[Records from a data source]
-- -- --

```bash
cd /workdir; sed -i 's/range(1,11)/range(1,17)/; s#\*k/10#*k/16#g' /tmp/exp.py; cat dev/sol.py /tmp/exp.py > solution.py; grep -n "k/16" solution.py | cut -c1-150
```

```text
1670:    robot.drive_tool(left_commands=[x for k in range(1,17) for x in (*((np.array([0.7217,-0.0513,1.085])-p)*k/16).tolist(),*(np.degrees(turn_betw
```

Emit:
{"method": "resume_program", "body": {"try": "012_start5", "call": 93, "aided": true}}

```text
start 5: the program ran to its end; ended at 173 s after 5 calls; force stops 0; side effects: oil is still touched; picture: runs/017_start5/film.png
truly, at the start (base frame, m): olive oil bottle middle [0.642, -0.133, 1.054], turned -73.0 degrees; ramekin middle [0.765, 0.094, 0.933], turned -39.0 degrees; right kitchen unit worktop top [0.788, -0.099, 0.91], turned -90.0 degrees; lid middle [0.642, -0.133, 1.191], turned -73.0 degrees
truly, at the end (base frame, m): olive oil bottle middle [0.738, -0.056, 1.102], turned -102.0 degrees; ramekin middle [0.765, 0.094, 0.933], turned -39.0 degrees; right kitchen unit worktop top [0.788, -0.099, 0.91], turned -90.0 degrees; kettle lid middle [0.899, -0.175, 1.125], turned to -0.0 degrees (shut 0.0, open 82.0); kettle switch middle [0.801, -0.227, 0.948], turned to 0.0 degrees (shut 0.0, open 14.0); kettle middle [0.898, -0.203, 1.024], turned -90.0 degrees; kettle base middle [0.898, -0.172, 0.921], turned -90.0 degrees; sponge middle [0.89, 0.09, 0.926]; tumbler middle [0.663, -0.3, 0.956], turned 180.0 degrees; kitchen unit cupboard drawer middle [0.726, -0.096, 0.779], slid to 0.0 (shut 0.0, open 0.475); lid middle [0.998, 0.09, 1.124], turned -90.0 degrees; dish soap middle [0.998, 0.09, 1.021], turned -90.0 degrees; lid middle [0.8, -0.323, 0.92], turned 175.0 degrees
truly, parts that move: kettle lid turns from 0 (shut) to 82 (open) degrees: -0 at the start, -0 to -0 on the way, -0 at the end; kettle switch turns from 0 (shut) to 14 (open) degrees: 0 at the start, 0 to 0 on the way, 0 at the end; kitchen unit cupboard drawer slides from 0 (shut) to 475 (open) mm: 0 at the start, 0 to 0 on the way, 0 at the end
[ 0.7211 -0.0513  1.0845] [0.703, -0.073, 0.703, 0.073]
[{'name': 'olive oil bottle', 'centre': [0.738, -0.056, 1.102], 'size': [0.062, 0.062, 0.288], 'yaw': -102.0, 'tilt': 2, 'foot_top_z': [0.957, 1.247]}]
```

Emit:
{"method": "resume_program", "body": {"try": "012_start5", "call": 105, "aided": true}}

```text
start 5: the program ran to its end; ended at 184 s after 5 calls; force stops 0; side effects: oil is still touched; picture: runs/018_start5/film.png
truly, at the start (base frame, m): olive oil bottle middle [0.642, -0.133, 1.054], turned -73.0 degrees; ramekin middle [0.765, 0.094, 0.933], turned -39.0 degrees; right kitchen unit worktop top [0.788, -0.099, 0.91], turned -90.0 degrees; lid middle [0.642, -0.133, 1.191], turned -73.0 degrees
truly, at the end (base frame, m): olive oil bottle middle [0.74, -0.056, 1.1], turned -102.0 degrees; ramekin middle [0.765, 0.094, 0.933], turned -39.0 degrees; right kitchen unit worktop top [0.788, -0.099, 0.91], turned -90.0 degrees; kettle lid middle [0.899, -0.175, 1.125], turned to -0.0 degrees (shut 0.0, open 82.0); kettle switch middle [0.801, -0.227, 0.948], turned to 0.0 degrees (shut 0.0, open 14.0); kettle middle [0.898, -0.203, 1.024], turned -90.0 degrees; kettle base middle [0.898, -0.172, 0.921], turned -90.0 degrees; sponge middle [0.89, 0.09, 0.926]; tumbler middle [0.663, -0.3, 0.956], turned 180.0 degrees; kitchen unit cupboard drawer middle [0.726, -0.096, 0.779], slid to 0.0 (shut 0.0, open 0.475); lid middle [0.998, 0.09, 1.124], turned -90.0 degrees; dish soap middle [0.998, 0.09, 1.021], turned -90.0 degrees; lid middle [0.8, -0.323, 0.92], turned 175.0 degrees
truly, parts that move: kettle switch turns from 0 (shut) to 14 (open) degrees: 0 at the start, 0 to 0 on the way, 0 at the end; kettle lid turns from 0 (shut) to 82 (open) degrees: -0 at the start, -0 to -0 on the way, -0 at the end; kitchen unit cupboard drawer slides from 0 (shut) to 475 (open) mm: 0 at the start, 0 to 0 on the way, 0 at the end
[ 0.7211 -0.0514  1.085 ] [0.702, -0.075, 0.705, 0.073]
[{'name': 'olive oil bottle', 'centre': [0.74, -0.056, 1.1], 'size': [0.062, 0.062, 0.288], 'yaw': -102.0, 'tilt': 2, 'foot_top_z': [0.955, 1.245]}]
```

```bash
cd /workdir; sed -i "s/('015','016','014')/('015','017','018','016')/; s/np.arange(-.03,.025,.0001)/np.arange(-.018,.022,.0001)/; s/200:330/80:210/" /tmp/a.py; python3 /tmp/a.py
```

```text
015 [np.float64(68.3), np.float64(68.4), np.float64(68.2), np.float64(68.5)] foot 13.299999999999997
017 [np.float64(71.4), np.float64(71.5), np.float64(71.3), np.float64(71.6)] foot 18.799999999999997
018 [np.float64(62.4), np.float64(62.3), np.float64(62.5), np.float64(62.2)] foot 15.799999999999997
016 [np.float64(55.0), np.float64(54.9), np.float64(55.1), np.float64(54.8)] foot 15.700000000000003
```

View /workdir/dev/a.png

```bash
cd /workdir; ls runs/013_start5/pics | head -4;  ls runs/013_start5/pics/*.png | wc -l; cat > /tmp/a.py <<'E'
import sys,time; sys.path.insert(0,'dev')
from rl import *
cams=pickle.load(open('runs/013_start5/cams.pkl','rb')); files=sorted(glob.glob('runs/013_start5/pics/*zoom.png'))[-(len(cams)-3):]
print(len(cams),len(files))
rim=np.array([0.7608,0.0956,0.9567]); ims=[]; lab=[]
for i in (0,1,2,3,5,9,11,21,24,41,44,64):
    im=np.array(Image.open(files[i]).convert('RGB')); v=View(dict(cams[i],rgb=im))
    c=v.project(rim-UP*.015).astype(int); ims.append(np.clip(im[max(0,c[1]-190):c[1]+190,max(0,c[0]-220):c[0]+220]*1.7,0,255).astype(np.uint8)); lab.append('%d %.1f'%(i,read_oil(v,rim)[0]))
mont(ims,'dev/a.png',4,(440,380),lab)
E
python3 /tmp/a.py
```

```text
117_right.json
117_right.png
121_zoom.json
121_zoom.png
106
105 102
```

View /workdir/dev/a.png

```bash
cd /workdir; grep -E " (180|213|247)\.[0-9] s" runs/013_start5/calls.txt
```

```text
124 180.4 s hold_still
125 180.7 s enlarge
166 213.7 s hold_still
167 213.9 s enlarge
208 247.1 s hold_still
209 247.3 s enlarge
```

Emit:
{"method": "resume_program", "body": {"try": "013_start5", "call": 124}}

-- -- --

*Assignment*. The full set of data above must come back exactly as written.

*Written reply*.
```bash
cd /workdir; sed -i 's/range(1,11)/range(1,17)/; s#\*k/10#*k/16#g' /tmp/exp.py; cat dev/sol.py /tmp/exp.py > solution.py; grep -n "k/16" solution.py | cut -c1-150
```

```text
1670:    robot.drive_tool(left_commands=[x for k in range(1,17) for x in (*((np.array([0.7217,-0.0513,1.085])-p)*k/16).tolist(),*(np.degrees(turn_betw
```

Emit:
{"method": "resume_program", "body": {"try": "012_start5", "call": 93, "aided": true}}

```text
start 5: the program ran to its end; ended at 173 s after 5 calls; force stops 0; side effects: oil is still touched; picture: runs/017_start5/film.png
truly, at the start (base frame, m): olive oil bottle middle [0.642, -0.133, 1.054], turned -73.0 degrees; ramekin middle [0.765, 0.094, 0.933], turned -39.0 degrees; right kitchen unit worktop top [0.788, -0.099, 0.91], turned -90.0 degrees; lid middle [0.642, -0.133, 1.191], turned -73.0 degrees
truly, at the end (base frame, m): olive oil bottle middle [0.738, -0.056, 1.102], turned -102.0 degrees; ramekin middle [0.765, 0.094, 0.933], turned -39.0 degrees; right kitchen unit worktop top [0.788, -0.099, 0.91], turned -90.0 degrees; kettle lid middle [0.899, -0.175, 1.125], turned to -0.0 degrees (shut 0.0, open 82.0); kettle switch middle [0.801, -0.227, 0.948], turned to 0.0 degrees (shut 0.0, open 14.0); kettle middle [0.898, -0.203, 1.024], turned -90.0 degrees; kettle base middle [0.898, -0.172, 0.921], turned -90.0 degrees; sponge middle [0.89, 0.09, 0.926]; tumbler middle [0.663, -0.3, 0.956], turned 180.0 degrees; kitchen unit cupboard drawer middle [0.726, -0.096, 0.779], slid to 0.0 (shut 0.0, open 0.475); lid middle [0.998, 0.09, 1.124], turned -90.0 degrees; dish soap middle [0.998, 0.09, 1.021], turned -90.0 degrees; lid middle [0.8, -0.323, 0.92], turned 175.0 degrees
truly, parts that move: kettle lid turns from 0 (shut) to 82 (open) degrees: -0 at the start, -0 to -0 on the way, -0 at the end; kettle switch turns from 0 (shut) to 14 (open) degrees: 0 at the start, 0 to 0 on the way, 0 at the end; kitchen unit cupboard drawer slides from 0 (shut) to 475 (open) mm: 0 at the start, 0 to 0 on the way, 0 at the end
[ 0.7211 -0.0513  1.0845] [0.703, -0.073, 0.703, 0.073]
[{'name': 'olive oil bottle', 'centre': [0.738, -0.056, 1.102], 'size': [0.062, 0.062, 0.288], 'yaw': -102.0, 'tilt': 2, 'foot_top_z': [0.957, 1.247]}]
```

Emit:
{"method": "resume_program", "body": {"try": "012_start5", "call": 105, "aided": true}}

```text
start 5: the program ran to its end; ended at 184 s after 5 calls; force stops 0; side effects: oil is still touched; picture: runs/018_start5/film.png
truly, at the start (base frame, m): olive oil bottle middle [0.642, -0.133, 1.054], turned -73.0 degrees; ramekin middle [0.765, 0.094, 0.933], turned -39.0 degrees; right kitchen unit worktop top [0.788, -0.099, 0.91], turned -90.0 degrees; lid middle [0.642, -0.133, 1.191], turned -73.0 degrees
truly, at the end (base frame, m): olive oil bottle middle [0.74, -0.056, 1.1], turned -102.0 degrees; ramekin middle [0.765, 0.094, 0.933], turned -39.0 degrees; right kitchen unit worktop top [0.788, -0.099, 0.91], turned -90.0 degrees; kettle lid middle [0.899, -0.175, 1.125], turned to -0.0 degrees (shut 0.0, open 82.0); kettle switch middle [0.801, -0.227, 0.948], turned to 0.0 degrees (shut 0.0, open 14.0); kettle middle [0.898, -0.203, 1.024], turned -90.0 degrees; kettle base middle [0.898, -0.172, 0.921], turned -90.0 degrees; sponge middle [0.89, 0.09, 0.926]; tumbler middle [0.663, -0.3, 0.956], turned 180.0 degrees; kitchen unit cupboard drawer middle [0.726, -0.096, 0.779], slid to 0.0 (shut 0.0, open 0.475); lid middle [0.998, 0.09, 1.124], turned -90.0 degrees; dish soap middle [0.998, 0.09, 1.021], turned -90.0 degrees; lid middle [0.8, -0.323, 0.92], turned 175.0 degrees
truly, parts that move: kettle switch turns from 0 (shut) to 14 (open) degrees: 0 at the start, 0 to 0 on the way, 0 at the end; kettle lid turns from 0 (shut) to 82 (open) degrees: -0 at the start, -0 to -0 on the way, -0 at the end; kitchen unit cupboard drawer slides from 0 (shut) to 475 (open) mm: 0 at the start, 0 to 0 on the way, 0 at the end
[ 0.7211 -0.0514  1.085 ] [0.702, -0.075, 0.705, 0.073]
[{'name': 'olive oil bottle', 'centre': [0.74, -0.056, 1.1], 'size': [0.062, 0.062, 0.288], 'yaw': -102.0, 'tilt': 2, 'foot_top_z': [0.955, 1.245]}]
```

```bash
cd /workdir; sed -i "s/('015','016','014')/('015','017','018','016')/; s/np.arange(-.03,.025,.0001)/np.arange(-.018,.022,.0001)/; s/200:330/80:210/" /tmp/a.py; python3 /tmp/a.py
```

```text
015 [np.float64(68.3), np.float64(68.4), np.float64(68.2), np.float64(68.5)] foot 13.299999999999997
017 [np.float64(71.4), np.float64(71.5), np.float64(71.3), np.float64(71.6)] foot 18.799999999999997
018 [np.float64(62.4), np.float64(62.3), np.float64(62.5), np.float64(62.2)] foot 15.799999999999997
016 [np.float64(55.0), np.float64(54.9), np.float64(55.1), np.float64(54.8)] foot 15.700000000000003
```

View /workdir/dev/a.png

```bash
cd /workdir; ls runs/013_start5/pics | head -4;  ls runs/013_start5/pics/*.png | wc -l; cat > /tmp/a.py <<'E'
import sys,time; sys.path.insert(0,'dev')
from rl import *
cams=pickle.load(open('runs/013_start5/cams.pkl','rb')); files=sorted(glob.glob('runs/013_start5/pics/*zoom.png'))[-(len(cams)-3):]
print(len(cams),len(files))
rim=np.array([0.7608,0.0956,0.9567]); ims=[]; lab=[]
for i in (0,1,2,3,5,9,11,21,24,41,44,64):
    im=np.array(Image.open(files[i]).convert('RGB')); v=View(dict(cams[i],rgb=im))
    c=v.project(rim-UP*.015).astype(int); ims.append(np.clip(im[max(0,c[1]-190):c[1]+190,max(0,c[0]-220):c[0]+220]*1.7,0,255).astype(np.uint8)); lab.append('%d %.1f'%(i,read_oil(v,rim)[0]))
mont(ims,'dev/a.png',4,(440,380),lab)
E
python3 /tmp/a.py
```

```text
117_right.json
117_right.png
121_zoom.json
121_zoom.png
106
105 102
```

View /workdir/dev/a.png

```bash
cd /workdir; grep -E " (180|213|247)\.[0-9] s" runs/013_start5/calls.txt
```

```text
124 180.4 s hold_still
125 180.7 s enlarge
166 213.7 s hold_still
167 213.9 s enlarge
208 247.1 s hold_still
209 247.3 s enlarge
```

Emit:
{"method": "resume_program", "body": {"try": "013_start5", "call": 124}}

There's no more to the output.